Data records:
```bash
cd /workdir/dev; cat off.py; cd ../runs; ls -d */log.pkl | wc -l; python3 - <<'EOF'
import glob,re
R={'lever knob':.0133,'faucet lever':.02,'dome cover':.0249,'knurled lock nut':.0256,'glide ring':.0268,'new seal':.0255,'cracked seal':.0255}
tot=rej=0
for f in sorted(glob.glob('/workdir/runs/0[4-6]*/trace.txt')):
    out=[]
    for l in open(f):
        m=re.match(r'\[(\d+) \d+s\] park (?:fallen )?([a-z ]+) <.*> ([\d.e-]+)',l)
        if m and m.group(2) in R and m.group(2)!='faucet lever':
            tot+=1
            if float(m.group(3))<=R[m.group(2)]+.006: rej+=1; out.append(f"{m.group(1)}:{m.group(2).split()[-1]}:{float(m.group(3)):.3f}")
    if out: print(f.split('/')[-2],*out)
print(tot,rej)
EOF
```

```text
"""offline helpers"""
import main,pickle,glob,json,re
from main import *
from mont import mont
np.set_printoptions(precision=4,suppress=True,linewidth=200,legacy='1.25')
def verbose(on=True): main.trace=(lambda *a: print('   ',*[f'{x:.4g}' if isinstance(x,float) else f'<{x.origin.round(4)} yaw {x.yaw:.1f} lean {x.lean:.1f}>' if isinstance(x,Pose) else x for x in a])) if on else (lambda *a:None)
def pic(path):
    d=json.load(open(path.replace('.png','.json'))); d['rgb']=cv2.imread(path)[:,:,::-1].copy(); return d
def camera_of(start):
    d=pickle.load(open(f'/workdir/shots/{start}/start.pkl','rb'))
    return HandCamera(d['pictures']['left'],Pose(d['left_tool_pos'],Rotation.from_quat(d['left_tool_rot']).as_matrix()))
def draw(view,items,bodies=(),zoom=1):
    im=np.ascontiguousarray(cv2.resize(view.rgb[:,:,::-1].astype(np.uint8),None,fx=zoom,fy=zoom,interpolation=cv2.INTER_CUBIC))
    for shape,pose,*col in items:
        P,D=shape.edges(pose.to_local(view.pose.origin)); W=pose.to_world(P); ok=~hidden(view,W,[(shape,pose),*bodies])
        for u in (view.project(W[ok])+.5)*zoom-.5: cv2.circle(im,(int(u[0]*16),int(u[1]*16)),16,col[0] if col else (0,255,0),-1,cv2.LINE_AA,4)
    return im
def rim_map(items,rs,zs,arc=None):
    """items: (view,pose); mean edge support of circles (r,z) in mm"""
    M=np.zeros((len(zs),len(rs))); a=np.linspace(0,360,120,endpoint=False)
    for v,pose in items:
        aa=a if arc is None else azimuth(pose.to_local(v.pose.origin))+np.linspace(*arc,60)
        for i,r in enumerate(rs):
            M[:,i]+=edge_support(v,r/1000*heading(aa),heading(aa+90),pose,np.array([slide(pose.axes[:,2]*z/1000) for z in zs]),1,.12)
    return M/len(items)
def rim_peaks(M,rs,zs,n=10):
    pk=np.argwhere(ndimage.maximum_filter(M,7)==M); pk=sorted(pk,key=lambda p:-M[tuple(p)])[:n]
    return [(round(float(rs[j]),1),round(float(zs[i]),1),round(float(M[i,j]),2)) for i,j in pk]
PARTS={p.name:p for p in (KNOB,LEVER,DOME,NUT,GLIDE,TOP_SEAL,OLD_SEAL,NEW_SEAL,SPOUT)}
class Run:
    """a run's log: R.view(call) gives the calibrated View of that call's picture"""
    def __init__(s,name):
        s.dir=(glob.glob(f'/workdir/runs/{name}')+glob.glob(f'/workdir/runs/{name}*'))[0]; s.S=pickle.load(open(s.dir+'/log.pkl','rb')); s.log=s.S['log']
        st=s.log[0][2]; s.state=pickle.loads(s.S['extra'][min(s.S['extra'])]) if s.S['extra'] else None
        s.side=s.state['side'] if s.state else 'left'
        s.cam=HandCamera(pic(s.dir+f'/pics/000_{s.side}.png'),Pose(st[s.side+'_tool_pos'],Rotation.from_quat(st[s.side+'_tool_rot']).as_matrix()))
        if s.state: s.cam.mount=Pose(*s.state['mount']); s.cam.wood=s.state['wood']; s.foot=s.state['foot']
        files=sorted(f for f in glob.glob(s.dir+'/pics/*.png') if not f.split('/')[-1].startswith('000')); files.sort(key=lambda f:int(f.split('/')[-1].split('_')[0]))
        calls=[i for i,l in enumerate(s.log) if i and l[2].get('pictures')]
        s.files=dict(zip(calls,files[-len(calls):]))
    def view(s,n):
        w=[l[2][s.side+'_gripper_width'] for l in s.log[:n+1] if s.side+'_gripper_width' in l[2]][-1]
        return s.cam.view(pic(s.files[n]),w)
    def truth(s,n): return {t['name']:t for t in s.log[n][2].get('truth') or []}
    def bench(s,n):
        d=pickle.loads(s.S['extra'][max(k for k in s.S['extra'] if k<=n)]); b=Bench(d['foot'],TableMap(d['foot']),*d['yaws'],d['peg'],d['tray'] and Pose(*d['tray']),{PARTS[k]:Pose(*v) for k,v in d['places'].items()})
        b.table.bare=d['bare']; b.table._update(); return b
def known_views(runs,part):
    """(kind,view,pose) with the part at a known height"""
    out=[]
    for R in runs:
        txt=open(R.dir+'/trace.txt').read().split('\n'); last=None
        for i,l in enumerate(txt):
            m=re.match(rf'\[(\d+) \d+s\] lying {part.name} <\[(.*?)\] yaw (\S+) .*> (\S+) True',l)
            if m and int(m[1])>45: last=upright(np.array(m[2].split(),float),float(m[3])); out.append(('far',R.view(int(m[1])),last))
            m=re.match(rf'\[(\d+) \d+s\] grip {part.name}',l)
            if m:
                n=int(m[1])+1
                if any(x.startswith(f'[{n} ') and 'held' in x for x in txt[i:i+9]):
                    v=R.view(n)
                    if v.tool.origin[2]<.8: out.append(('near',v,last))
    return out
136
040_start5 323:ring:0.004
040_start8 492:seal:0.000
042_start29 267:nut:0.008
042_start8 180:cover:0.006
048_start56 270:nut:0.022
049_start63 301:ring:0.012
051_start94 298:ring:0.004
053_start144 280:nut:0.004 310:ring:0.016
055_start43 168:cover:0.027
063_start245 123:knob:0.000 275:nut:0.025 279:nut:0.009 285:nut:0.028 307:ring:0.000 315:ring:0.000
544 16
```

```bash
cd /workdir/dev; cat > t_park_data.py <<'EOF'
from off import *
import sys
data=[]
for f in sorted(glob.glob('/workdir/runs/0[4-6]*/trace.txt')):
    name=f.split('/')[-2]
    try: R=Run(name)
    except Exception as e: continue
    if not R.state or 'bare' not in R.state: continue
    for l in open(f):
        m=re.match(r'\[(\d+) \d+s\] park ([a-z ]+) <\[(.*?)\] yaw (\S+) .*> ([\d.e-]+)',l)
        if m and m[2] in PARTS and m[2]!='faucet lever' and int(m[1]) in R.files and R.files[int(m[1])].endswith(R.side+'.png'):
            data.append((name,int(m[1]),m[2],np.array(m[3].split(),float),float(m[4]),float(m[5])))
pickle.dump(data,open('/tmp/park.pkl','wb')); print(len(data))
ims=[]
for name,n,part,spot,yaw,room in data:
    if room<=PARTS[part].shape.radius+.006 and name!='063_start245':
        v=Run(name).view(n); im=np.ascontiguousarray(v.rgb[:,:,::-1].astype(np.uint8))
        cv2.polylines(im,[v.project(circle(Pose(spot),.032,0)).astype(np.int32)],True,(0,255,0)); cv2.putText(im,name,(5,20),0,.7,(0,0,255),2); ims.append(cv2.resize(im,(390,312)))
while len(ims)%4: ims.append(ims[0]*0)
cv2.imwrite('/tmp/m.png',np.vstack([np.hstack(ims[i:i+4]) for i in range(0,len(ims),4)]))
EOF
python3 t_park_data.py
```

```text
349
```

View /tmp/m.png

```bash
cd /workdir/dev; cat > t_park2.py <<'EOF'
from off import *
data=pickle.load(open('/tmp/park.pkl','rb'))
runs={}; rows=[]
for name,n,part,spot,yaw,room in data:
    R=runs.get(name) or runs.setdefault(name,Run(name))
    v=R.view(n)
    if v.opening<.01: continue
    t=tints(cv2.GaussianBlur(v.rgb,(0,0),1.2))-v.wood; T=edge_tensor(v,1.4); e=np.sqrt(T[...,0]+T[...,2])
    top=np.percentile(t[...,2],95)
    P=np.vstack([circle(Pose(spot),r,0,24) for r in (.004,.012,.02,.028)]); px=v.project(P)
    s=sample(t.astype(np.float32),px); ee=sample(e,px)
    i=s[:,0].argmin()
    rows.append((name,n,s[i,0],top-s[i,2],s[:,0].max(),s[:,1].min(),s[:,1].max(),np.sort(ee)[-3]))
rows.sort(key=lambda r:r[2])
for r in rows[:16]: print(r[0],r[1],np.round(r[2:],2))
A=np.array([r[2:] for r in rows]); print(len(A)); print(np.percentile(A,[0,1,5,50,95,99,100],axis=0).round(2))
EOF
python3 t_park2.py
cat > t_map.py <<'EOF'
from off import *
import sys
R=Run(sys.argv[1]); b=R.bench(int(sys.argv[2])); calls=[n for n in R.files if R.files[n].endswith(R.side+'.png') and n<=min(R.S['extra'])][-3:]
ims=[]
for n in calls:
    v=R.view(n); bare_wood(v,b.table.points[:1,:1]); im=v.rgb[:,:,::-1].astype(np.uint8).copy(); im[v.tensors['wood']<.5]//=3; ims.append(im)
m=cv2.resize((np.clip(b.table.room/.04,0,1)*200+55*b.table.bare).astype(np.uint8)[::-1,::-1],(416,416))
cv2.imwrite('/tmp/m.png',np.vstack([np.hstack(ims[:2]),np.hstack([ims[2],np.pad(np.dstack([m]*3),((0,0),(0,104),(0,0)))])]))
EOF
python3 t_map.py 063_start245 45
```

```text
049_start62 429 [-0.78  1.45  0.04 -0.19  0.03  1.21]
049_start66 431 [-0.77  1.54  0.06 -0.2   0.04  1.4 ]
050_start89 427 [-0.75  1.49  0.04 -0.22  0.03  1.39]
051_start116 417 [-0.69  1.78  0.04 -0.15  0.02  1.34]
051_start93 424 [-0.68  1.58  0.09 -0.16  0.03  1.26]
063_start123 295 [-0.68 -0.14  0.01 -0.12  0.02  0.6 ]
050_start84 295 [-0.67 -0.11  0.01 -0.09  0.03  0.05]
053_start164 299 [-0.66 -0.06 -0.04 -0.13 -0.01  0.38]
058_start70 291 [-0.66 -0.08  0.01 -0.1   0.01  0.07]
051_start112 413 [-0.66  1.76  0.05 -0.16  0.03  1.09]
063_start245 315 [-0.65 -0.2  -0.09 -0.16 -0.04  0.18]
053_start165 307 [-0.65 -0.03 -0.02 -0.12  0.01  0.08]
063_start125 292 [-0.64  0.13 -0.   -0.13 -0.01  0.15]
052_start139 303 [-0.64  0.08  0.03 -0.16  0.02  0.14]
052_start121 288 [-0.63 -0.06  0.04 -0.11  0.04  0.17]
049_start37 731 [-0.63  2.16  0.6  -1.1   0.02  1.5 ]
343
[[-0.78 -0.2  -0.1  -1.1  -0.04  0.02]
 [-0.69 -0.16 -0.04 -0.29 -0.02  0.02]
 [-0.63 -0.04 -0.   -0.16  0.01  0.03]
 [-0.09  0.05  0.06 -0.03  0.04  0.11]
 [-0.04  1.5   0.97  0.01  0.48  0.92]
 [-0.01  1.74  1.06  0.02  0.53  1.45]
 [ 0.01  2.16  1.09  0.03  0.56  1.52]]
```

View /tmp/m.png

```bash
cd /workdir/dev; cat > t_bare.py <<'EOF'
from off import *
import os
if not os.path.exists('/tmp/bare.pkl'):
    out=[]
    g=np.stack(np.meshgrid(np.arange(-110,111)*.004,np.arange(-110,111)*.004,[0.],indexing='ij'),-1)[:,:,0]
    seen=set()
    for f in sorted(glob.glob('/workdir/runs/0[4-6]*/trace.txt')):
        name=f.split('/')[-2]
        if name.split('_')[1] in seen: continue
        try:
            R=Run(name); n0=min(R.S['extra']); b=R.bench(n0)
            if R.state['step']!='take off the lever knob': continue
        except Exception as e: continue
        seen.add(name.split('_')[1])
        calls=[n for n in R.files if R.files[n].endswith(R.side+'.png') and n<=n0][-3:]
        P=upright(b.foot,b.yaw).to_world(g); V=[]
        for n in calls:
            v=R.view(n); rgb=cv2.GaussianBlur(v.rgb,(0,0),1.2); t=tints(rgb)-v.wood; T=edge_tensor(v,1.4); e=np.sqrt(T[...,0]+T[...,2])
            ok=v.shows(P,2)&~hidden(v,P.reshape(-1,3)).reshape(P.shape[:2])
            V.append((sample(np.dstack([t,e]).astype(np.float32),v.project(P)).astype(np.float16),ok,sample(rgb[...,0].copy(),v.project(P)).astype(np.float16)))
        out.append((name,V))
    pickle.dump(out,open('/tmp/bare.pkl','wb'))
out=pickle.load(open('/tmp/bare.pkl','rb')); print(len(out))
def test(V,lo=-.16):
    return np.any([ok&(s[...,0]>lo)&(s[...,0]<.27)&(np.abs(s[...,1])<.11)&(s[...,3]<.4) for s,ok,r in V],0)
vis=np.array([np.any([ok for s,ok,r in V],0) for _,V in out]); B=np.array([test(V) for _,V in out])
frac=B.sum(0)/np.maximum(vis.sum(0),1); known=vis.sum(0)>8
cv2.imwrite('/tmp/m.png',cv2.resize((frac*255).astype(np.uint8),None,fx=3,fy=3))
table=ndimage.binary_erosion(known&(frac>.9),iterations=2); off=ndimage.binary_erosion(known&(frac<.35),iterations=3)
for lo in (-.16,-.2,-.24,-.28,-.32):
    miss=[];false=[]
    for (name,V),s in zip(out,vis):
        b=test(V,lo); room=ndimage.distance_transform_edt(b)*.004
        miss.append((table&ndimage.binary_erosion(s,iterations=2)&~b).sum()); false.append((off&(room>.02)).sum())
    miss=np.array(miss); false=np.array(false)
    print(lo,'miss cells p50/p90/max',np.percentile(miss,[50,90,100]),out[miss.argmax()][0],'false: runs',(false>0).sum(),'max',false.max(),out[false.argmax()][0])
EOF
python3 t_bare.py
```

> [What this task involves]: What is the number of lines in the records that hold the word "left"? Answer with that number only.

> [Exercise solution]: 2